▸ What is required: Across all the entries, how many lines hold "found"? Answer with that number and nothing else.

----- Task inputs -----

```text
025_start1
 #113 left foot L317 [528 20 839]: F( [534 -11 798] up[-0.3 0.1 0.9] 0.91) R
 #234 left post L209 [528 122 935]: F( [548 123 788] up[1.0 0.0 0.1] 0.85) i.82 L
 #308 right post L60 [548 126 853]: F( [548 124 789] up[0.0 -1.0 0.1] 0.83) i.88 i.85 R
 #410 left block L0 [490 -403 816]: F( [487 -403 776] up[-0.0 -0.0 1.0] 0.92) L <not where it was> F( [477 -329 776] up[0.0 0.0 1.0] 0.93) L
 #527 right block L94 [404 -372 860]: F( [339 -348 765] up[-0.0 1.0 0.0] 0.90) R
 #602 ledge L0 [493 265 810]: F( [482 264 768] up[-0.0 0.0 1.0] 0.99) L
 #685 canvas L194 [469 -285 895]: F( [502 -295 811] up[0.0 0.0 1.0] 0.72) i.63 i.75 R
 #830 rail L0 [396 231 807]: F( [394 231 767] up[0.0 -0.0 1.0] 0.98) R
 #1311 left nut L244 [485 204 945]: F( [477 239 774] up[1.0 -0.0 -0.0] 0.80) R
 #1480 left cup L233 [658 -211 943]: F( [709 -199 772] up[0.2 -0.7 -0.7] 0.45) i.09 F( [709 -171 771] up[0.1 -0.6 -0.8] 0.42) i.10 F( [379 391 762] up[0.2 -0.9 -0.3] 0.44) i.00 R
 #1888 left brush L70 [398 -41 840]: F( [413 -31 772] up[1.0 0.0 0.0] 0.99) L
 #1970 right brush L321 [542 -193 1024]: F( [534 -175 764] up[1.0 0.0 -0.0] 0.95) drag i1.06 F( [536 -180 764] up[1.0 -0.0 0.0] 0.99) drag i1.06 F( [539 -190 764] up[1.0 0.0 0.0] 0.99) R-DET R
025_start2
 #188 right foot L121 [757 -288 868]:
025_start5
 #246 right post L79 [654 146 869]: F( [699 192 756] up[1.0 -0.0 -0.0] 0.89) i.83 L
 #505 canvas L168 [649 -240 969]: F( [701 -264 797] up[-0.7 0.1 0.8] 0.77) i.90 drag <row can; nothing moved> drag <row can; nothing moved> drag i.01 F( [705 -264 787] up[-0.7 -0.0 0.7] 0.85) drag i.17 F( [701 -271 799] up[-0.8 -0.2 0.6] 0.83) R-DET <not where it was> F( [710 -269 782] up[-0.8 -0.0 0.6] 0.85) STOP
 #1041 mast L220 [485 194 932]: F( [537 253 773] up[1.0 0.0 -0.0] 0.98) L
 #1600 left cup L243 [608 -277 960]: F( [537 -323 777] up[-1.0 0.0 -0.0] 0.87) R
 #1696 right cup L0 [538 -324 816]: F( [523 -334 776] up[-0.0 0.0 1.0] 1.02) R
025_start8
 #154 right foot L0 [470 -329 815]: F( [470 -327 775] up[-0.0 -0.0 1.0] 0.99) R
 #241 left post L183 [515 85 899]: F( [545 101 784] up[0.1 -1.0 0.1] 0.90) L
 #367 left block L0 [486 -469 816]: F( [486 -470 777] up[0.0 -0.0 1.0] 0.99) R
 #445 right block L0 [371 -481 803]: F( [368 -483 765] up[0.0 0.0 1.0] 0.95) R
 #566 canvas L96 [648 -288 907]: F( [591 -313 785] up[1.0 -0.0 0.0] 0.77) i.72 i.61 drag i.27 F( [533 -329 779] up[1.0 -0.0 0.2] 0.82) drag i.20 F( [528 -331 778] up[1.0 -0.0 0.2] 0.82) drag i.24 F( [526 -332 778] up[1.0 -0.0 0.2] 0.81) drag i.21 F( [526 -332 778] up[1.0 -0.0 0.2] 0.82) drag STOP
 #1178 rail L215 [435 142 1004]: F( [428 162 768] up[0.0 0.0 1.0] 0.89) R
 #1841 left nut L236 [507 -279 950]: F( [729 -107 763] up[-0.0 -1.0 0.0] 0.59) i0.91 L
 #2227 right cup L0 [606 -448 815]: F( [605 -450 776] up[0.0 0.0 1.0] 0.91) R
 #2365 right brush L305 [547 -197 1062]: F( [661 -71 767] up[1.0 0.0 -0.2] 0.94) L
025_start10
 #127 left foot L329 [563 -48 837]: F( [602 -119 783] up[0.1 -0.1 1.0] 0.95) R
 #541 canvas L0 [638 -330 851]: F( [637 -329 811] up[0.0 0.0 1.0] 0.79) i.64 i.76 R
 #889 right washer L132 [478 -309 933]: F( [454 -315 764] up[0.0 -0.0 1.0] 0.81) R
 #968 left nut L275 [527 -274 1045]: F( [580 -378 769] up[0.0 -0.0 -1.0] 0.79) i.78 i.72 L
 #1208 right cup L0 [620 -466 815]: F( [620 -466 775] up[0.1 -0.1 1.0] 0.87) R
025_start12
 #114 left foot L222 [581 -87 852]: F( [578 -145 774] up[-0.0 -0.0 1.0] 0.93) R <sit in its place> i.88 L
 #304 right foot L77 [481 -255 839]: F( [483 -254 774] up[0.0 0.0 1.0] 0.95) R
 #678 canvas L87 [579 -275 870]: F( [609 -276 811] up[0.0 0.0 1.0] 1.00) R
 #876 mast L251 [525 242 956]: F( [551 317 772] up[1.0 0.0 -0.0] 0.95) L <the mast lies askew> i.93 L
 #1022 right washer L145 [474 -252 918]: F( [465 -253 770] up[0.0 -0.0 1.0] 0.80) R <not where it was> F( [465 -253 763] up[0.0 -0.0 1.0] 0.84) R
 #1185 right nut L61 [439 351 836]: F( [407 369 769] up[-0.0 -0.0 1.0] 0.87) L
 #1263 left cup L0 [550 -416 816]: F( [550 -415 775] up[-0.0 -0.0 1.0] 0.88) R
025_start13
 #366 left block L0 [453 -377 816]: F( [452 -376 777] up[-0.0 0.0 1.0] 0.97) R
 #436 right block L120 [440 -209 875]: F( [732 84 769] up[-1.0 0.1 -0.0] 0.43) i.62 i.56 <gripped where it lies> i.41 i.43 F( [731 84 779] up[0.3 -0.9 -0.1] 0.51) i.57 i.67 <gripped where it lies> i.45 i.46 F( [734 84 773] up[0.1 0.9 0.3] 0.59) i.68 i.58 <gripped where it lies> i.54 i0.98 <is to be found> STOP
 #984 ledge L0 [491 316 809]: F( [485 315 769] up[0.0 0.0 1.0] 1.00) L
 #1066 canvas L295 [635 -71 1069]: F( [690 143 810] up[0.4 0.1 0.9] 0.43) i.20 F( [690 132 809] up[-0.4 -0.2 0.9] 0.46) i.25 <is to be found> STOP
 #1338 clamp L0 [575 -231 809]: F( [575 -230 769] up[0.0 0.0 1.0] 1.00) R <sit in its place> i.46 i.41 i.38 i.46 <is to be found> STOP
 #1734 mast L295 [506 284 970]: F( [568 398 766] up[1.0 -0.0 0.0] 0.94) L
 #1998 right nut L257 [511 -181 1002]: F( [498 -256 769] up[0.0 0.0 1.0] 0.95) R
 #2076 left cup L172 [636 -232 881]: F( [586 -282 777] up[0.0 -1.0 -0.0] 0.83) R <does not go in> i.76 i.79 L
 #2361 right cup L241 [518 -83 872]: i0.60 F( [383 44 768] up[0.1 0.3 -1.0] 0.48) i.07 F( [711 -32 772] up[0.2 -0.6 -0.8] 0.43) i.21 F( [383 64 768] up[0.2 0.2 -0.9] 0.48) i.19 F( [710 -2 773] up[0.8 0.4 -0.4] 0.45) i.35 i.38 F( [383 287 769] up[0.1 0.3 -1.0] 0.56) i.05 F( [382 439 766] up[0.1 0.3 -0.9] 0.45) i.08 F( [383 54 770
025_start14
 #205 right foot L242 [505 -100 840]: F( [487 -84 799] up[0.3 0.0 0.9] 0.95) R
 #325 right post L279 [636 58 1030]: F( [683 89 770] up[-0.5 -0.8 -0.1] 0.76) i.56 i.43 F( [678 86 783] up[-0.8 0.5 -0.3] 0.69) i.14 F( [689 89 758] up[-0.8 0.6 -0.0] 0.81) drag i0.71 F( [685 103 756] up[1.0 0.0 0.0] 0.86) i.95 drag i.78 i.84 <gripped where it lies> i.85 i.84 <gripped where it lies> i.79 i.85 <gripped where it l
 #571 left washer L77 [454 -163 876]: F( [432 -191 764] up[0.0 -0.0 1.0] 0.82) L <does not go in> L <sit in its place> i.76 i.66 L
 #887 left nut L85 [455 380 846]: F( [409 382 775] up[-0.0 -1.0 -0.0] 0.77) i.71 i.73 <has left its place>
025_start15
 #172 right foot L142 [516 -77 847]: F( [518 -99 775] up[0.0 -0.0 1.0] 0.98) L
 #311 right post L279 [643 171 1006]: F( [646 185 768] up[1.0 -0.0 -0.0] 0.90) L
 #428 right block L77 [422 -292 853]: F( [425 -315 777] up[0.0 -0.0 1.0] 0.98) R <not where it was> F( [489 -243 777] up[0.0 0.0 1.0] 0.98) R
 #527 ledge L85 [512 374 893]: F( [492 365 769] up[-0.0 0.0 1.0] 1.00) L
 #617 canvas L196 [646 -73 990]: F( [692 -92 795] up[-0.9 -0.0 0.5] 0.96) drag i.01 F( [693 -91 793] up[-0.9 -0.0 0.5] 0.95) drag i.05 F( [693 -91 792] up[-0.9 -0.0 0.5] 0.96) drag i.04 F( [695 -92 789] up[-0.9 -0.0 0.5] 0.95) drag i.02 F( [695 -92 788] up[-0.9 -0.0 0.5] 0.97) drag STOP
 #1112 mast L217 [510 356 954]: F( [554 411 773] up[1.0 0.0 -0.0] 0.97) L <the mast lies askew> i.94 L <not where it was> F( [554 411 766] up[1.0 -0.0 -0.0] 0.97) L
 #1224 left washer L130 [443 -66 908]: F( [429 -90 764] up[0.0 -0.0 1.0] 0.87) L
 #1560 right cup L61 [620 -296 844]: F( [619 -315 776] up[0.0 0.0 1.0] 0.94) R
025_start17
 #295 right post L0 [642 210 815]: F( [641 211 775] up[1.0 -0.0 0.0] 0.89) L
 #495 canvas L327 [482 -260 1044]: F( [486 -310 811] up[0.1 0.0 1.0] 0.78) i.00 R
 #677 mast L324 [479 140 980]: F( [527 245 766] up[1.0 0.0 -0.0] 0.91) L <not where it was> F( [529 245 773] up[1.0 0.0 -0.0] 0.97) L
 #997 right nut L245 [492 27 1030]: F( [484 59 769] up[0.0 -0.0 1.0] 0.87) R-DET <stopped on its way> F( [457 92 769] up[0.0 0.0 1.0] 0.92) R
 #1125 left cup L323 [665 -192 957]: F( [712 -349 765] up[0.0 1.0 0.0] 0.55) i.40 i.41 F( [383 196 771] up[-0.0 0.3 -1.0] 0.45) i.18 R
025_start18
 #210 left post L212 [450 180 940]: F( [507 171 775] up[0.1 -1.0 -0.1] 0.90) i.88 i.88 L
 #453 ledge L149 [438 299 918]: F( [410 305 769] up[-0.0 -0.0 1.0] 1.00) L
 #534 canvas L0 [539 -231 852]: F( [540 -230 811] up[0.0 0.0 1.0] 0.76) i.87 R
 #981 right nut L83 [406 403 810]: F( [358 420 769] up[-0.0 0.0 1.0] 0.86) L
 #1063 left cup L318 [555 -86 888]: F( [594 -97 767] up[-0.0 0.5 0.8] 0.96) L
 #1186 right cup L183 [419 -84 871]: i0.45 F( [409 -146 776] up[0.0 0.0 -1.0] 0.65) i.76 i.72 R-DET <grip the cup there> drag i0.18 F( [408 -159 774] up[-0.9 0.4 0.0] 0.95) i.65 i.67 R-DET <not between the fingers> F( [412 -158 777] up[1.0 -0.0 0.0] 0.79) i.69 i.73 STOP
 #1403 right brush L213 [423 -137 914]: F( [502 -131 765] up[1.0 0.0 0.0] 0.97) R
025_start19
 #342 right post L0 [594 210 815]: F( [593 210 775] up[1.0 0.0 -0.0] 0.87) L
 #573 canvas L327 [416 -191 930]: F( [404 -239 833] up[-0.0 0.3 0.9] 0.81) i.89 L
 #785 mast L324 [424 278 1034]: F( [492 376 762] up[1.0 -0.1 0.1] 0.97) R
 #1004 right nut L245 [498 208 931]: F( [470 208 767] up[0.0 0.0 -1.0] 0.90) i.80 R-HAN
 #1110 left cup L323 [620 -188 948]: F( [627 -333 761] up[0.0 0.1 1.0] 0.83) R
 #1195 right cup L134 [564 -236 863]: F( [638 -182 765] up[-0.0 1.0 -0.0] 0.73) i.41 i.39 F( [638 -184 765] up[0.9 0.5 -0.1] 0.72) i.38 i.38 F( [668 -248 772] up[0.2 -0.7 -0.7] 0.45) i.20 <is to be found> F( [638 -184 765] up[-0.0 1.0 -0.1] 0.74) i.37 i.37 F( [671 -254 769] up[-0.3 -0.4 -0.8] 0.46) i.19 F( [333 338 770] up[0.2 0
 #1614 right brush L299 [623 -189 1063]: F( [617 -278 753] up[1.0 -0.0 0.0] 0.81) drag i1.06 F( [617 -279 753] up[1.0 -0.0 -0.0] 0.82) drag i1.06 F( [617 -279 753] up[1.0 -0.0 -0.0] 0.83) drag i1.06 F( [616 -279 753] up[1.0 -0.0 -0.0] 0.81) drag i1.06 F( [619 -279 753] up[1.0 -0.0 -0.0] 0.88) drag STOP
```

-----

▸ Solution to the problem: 4